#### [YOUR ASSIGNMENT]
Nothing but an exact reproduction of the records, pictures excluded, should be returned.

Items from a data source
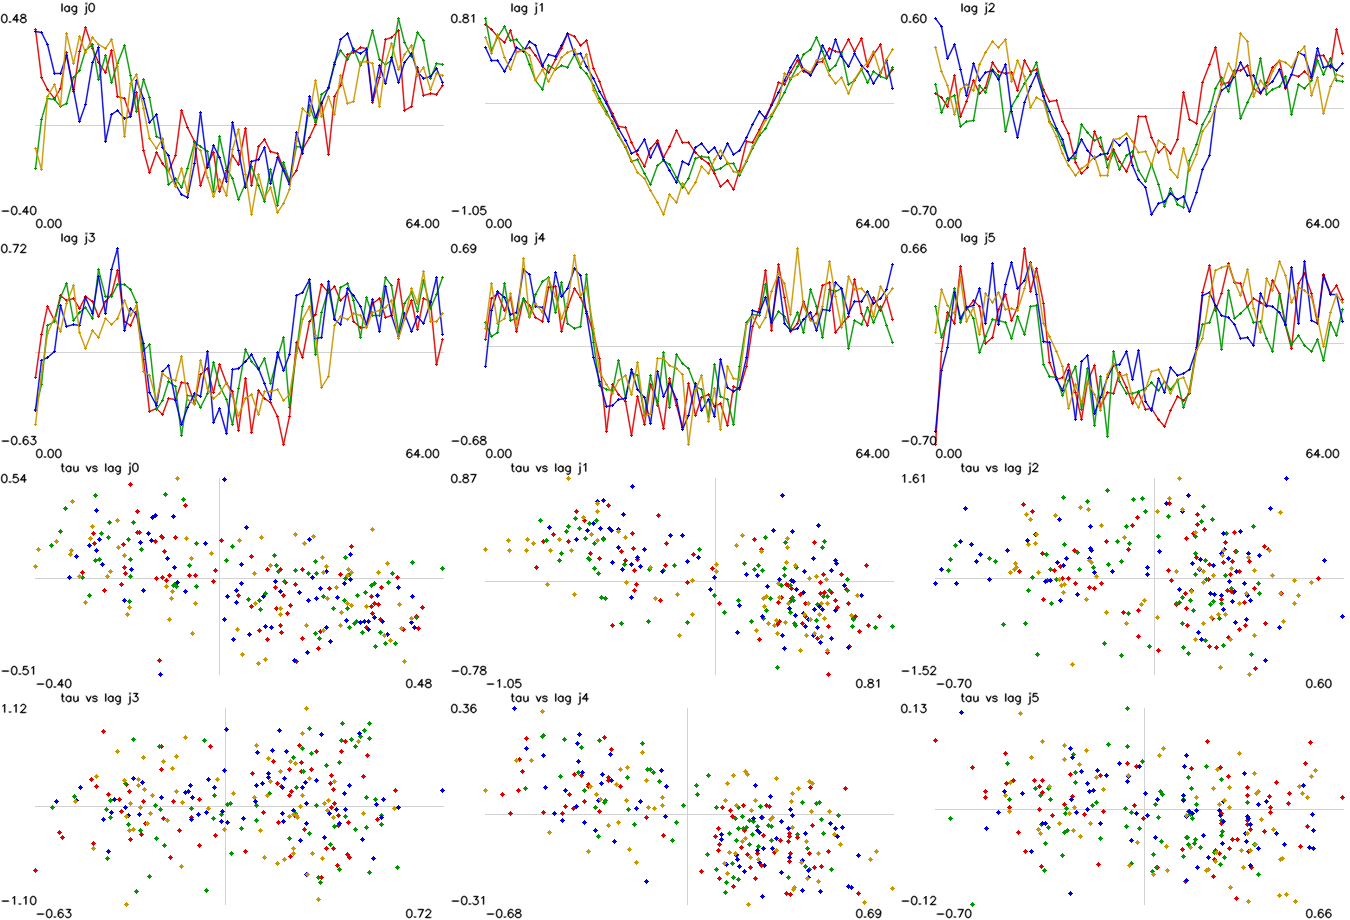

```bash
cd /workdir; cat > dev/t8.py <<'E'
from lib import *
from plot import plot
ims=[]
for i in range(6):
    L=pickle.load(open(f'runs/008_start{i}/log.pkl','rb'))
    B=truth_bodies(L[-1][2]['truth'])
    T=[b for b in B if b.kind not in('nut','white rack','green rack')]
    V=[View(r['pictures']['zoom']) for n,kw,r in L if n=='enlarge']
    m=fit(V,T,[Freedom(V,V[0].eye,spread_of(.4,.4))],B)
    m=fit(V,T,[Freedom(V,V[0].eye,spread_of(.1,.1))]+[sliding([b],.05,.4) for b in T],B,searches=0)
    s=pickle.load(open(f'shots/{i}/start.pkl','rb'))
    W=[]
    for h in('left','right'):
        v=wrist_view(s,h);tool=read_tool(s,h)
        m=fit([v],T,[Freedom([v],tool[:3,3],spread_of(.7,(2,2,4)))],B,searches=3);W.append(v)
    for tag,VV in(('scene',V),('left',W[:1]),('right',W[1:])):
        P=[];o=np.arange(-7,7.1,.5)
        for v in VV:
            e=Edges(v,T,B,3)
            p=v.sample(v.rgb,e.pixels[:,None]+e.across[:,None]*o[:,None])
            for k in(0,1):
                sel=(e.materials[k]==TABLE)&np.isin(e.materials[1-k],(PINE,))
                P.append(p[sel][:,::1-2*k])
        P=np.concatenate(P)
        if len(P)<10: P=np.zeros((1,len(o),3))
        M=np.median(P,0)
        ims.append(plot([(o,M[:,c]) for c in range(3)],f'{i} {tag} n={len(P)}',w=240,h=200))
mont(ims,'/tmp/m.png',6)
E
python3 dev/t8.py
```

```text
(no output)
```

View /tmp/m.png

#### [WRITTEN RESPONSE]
```bash
cd /workdir; cat > dev/t8.py <<'E'
from lib import *
from plot import plot
ims=[]
for i in range(6):
    L=pickle.load(open(f'runs/008_start{i}/log.pkl','rb'))
    B=truth_bodies(L[-1][2]['truth'])
    T=[b for b in B if b.kind not in('nut','white rack','green rack')]
    V=[View(r['pictures']['zoom']) for n,kw,r in L if n=='enlarge']
    m=fit(V,T,[Freedom(V,V[0].eye,spread_of(.4,.4))],B)
    m=fit(V,T,[Freedom(V,V[0].eye,spread_of(.1,.1))]+[sliding([b],.05,.4) for b in T],B,searches=0)
    s=pickle.load(open(f'shots/{i}/start.pkl','rb'))
    W=[]
    for h in('left','right'):
        v=wrist_view(s,h);tool=read_tool(s,h)
        m=fit([v],T,[Freedom([v],tool[:3,3],spread_of(.7,(2,2,4)))],B,searches=3);W.append(v)
    for tag,VV in(('scene',V),('left',W[:1]),('right',W[1:])):
        P=[];o=np.arange(-7,7.1,.5)
        for v in VV:
            e=Edges(v,T,B,3)
            p=v.sample(v.rgb,e.pixels[:,None]+e.across[:,None]*o[:,None])
            for k in(0,1):
                sel=(e.materials[k]==TABLE)&np.isin(e.materials[1-k],(PINE,))
                P.append(p[sel][:,::1-2*k])
        P=np.concatenate(P)
        if len(P)<10: P=np.zeros((1,len(o),3))
        M=np.median(P,0)
        ims.append(plot([(o,M[:,c]) for c in range(3)],f'{i} {tag} n={len(P)}',w=240,h=200))
mont(ims,'/tmp/m.png',6)
E
python3 dev/t8.py
```

```text
(no output)
```

View /tmp/m.png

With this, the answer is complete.